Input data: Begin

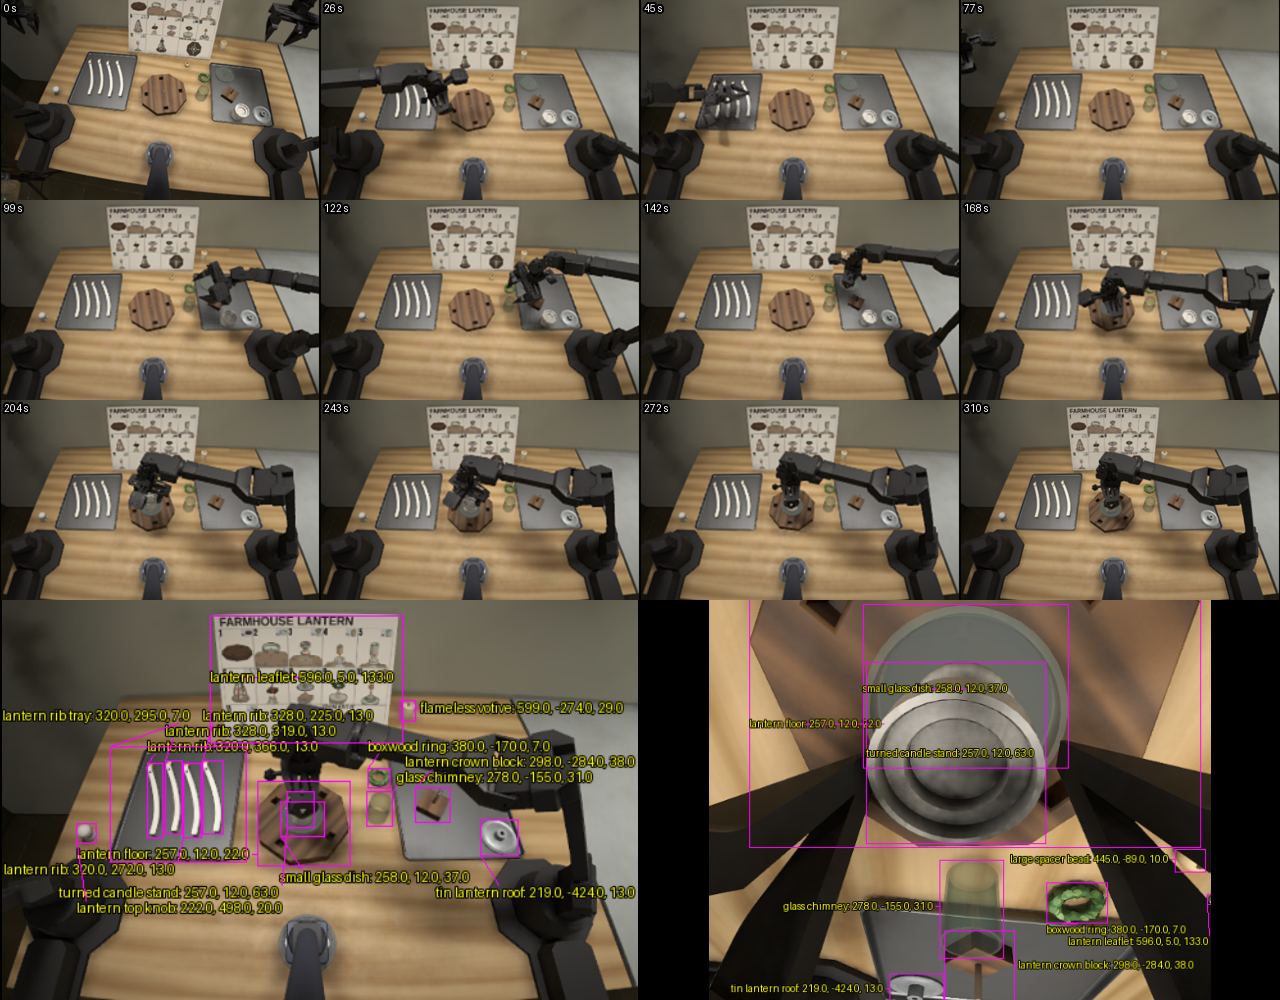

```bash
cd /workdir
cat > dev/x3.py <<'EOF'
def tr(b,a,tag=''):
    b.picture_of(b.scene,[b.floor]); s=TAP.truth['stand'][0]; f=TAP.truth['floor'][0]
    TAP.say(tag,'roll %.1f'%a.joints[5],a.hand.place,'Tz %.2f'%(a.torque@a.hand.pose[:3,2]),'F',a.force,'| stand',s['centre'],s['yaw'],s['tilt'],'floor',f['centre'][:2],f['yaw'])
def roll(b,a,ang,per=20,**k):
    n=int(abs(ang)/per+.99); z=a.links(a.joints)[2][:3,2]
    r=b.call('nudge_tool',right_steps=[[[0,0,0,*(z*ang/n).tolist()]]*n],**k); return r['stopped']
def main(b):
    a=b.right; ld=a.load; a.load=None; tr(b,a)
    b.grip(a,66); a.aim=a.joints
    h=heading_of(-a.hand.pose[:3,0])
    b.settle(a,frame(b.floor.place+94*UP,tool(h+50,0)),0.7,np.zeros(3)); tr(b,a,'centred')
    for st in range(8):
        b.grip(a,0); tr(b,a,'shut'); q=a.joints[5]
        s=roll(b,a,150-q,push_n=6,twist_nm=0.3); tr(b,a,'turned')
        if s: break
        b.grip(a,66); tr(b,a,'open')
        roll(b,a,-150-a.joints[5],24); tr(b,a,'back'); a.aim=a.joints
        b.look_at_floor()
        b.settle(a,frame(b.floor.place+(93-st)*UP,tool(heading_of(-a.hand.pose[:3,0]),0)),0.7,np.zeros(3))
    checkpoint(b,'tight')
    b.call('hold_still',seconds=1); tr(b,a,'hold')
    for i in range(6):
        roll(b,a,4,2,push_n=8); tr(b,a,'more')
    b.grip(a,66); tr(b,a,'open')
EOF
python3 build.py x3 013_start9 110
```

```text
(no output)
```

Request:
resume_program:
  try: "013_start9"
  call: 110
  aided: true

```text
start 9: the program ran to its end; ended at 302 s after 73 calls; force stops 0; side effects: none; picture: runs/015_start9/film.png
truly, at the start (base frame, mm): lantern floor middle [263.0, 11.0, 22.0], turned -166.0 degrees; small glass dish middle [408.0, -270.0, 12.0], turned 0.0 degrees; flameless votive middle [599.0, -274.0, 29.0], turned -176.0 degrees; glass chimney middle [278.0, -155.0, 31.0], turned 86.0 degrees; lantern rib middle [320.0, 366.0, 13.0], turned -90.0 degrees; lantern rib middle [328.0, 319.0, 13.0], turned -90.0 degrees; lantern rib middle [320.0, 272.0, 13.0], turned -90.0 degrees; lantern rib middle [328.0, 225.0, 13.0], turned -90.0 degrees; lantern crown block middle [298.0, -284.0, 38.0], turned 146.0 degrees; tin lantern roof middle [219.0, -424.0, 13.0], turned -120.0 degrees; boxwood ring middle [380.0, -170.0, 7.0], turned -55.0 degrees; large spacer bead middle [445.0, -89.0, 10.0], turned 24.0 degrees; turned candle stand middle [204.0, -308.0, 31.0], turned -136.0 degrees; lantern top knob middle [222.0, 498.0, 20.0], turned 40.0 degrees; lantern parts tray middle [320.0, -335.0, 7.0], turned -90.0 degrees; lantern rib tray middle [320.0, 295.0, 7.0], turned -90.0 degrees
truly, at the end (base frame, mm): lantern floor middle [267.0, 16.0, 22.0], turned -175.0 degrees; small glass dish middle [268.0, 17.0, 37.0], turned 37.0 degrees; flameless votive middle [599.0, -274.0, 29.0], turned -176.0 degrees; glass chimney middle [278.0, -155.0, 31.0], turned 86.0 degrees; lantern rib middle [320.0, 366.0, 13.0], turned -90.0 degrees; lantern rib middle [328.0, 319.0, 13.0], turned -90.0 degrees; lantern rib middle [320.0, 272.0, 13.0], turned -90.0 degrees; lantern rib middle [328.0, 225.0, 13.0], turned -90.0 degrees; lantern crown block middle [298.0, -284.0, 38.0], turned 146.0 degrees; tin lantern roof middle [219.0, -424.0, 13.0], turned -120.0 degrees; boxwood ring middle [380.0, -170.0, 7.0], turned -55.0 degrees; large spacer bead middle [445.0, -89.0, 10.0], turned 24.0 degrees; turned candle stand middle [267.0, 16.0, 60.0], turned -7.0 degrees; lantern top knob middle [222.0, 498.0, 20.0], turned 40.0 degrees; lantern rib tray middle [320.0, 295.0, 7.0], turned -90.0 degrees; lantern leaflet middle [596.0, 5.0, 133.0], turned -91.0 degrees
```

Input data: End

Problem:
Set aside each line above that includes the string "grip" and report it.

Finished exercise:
    b.grip(a,66); a.aim=a.joints
        b.grip(a,0); tr(b,a,'shut'); q=a.joints[5]
        b.grip(a,66); tr(b,a,'open')
    b.grip(a,66); tr(b,a,'open')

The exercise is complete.